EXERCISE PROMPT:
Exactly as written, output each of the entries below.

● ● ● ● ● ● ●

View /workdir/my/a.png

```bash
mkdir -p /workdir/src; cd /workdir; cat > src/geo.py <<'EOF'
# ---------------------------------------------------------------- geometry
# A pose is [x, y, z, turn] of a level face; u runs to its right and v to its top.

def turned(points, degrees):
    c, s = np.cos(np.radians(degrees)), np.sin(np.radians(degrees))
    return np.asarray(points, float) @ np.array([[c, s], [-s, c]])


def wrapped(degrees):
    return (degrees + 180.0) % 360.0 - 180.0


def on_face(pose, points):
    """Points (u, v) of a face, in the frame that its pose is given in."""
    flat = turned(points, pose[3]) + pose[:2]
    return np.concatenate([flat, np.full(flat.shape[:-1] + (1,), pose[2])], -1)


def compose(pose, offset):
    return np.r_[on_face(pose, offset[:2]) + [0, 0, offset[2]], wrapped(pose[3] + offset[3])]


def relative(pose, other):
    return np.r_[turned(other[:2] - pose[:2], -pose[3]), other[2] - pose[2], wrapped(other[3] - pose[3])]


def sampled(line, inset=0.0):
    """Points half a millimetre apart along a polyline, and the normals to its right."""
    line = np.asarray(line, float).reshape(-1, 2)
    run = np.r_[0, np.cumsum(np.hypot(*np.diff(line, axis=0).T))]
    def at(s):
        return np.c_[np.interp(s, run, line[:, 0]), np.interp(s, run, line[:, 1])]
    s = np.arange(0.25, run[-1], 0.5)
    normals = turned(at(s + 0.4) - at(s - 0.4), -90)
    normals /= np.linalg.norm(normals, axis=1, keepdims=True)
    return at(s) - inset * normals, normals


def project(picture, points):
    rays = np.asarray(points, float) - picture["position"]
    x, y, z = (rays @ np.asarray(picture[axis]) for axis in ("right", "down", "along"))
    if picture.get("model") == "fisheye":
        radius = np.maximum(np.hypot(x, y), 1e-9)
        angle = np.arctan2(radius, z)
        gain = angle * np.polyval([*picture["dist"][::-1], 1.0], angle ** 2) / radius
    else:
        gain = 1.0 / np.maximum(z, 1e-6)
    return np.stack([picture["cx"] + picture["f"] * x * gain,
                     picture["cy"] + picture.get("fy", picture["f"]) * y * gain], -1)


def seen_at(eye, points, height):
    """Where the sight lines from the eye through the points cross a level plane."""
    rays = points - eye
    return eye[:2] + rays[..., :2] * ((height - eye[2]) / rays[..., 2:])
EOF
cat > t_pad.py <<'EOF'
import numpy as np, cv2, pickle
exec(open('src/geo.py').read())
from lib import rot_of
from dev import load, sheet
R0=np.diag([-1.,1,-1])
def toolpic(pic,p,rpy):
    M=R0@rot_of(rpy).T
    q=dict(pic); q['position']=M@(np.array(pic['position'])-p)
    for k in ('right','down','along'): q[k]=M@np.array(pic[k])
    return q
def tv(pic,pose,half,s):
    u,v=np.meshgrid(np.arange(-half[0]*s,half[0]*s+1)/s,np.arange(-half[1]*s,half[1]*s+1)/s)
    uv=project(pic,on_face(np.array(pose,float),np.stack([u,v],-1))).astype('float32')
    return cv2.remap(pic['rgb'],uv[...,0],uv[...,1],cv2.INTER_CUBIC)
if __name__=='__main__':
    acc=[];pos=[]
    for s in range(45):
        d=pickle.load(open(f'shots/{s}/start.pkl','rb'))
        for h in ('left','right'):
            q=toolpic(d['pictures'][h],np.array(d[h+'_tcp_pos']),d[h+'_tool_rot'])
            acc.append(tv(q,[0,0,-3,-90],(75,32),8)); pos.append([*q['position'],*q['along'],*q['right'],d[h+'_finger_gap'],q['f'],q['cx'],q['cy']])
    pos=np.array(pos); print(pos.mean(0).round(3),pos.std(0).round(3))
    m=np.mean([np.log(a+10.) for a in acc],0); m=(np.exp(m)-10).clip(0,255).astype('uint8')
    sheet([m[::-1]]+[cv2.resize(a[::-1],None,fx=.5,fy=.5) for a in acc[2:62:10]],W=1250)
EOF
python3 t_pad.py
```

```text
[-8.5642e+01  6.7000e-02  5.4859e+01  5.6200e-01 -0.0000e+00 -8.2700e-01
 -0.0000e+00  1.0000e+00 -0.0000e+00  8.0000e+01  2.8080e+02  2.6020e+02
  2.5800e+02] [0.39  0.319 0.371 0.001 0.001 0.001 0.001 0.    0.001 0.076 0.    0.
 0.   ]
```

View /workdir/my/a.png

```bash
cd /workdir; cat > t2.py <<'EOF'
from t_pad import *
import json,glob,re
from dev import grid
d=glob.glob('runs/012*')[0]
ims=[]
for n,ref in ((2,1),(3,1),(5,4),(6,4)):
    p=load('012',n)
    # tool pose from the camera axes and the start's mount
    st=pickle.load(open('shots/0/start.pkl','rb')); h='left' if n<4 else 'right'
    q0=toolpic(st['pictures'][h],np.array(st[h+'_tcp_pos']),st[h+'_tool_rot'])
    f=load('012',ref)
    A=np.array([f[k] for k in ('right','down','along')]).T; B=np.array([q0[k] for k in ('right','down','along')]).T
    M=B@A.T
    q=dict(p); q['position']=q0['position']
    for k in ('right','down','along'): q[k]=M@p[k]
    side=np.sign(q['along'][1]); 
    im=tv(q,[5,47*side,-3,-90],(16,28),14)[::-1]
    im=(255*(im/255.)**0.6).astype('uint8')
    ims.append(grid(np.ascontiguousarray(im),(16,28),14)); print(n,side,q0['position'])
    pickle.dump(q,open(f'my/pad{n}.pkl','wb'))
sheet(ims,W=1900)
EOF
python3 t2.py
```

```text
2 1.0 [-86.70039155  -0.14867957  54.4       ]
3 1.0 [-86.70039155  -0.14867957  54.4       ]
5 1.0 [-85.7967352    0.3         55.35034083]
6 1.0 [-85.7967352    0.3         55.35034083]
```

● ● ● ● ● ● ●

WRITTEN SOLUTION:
View /workdir/my/a.png

```bash
mkdir -p /workdir/src; cd /workdir; cat > src/geo.py <<'EOF'
# ---------------------------------------------------------------- geometry
# A pose is [x, y, z, turn] of a level face; u runs to its right and v to its top.

def turned(points, degrees):
    c, s = np.cos(np.radians(degrees)), np.sin(np.radians(degrees))
    return np.asarray(points, float) @ np.array([[c, s], [-s, c]])


def wrapped(degrees):
    return (degrees + 180.0) % 360.0 - 180.0


def on_face(pose, points):
    """Points (u, v) of a face, in the frame that its pose is given in."""
    flat = turned(points, pose[3]) + pose[:2]
    return np.concatenate([flat, np.full(flat.shape[:-1] + (1,), pose[2])], -1)


def compose(pose, offset):
    return np.r_[on_face(pose, offset[:2]) + [0, 0, offset[2]], wrapped(pose[3] + offset[3])]


def relative(pose, other):
    return np.r_[turned(other[:2] - pose[:2], -pose[3]), other[2] - pose[2], wrapped(other[3] - pose[3])]


def sampled(line, inset=0.0):
    """Points half a millimetre apart along a polyline, and the normals to its right."""
    line = np.asarray(line, float).reshape(-1, 2)
    run = np.r_[0, np.cumsum(np.hypot(*np.diff(line, axis=0).T))]
    def at(s):
        return np.c_[np.interp(s, run, line[:, 0]), np.interp(s, run, line[:, 1])]
    s = np.arange(0.25, run[-1], 0.5)
    normals = turned(at(s + 0.4) - at(s - 0.4), -90)
    normals /= np.linalg.norm(normals, axis=1, keepdims=True)
    return at(s) - inset * normals, normals


def project(picture, points):
    rays = np.asarray(points, float) - picture["position"]
    x, y, z = (rays @ np.asarray(picture[axis]) for axis in ("right", "down", "along"))
    if picture.get("model") == "fisheye":
        radius = np.maximum(np.hypot(x, y), 1e-9)
        angle = np.arctan2(radius, z)
        gain = angle * np.polyval([*picture["dist"][::-1], 1.0], angle ** 2) / radius
    else:
        gain = 1.0 / np.maximum(z, 1e-6)
    return np.stack([picture["cx"] + picture["f"] * x * gain,
                     picture["cy"] + picture.get("fy", picture["f"]) * y * gain], -1)


def seen_at(eye, points, height):
    """Where the sight lines from the eye through the points cross a level plane."""
    rays = points - eye
    return eye[:2] + rays[..., :2] * ((height - eye[2]) / rays[..., 2:])
EOF
cat > t_pad.py <<'EOF'
import numpy as np, cv2, pickle
exec(open('src/geo.py').read())
from lib import rot_of
from dev import load, sheet
R0=np.diag([-1.,1,-1])
def toolpic(pic,p,rpy):
    M=R0@rot_of(rpy).T
    q=dict(pic); q['position']=M@(np.array(pic['position'])-p)
    for k in ('right','down','along'): q[k]=M@np.array(pic[k])
    return q
def tv(pic,pose,half,s):
    u,v=np.meshgrid(np.arange(-half[0]*s,half[0]*s+1)/s,np.arange(-half[1]*s,half[1]*s+1)/s)
    uv=project(pic,on_face(np.array(pose,float),np.stack([u,v],-1))).astype('float32')
    return cv2.remap(pic['rgb'],uv[...,0],uv[...,1],cv2.INTER_CUBIC)
if __name__=='__main__':
    acc=[];pos=[]
    for s in range(45):
        d=pickle.load(open(f'shots/{s}/start.pkl','rb'))
        for h in ('left','right'):
            q=toolpic(d['pictures'][h],np.array(d[h+'_tcp_pos']),d[h+'_tool_rot'])
            acc.append(tv(q,[0,0,-3,-90],(75,32),8)); pos.append([*q['position'],*q['along'],*q['right'],d[h+'_finger_gap'],q['f'],q['cx'],q['cy']])
    pos=np.array(pos); print(pos.mean(0).round(3),pos.std(0).round(3))
    m=np.mean([np.log(a+10.) for a in acc],0); m=(np.exp(m)-10).clip(0,255).astype('uint8')
    sheet([m[::-1]]+[cv2.resize(a[::-1],None,fx=.5,fy=.5) for a in acc[2:62:10]],W=1250)
EOF
python3 t_pad.py
```

```text
[-8.5642e+01  6.7000e-02  5.4859e+01  5.6200e-01 -0.0000e+00 -8.2700e-01
 -0.0000e+00  1.0000e+00 -0.0000e+00  8.0000e+01  2.8080e+02  2.6020e+02
  2.5800e+02] [0.39  0.319 0.371 0.001 0.001 0.001 0.001 0.    0.001 0.076 0.    0.
 0.   ]
```

View /workdir/my/a.png

```bash
cd /workdir; cat > t2.py <<'EOF'
from t_pad import *
import json,glob,re
from dev import grid
d=glob.glob('runs/012*')[0]
ims=[]
for n,ref in ((2,1),(3,1),(5,4),(6,4)):
    p=load('012',n)
    # tool pose from the camera axes and the start's mount
    st=pickle.load(open('shots/0/start.pkl','rb')); h='left' if n<4 else 'right'
    q0=toolpic(st['pictures'][h],np.array(st[h+'_tcp_pos']),st[h+'_tool_rot'])
    f=load('012',ref)
    A=np.array([f[k] for k in ('right','down','along')]).T; B=np.array([q0[k] for k in ('right','down','along')]).T
    M=B@A.T
    q=dict(p); q['position']=q0['position']
    for k in ('right','down','along'): q[k]=M@p[k]
    side=np.sign(q['along'][1]); 
    im=tv(q,[5,47*side,-3,-90],(16,28),14)[::-1]
    im=(255*(im/255.)**0.6).astype('uint8')
    ims.append(grid(np.ascontiguousarray(im),(16,28),14)); print(n,side,q0['position'])
    pickle.dump(q,open(f'my/pad{n}.pkl','wb'))
sheet(ims,W=1900)
EOF
python3 t2.py
```

```text
2 1.0 [-86.70039155  -0.14867957  54.4       ]
3 1.0 [-86.70039155  -0.14867957  54.4       ]
5 1.0 [-85.7967352    0.3         55.35034083]
6 1.0 [-85.7967352    0.3         55.35034083]
```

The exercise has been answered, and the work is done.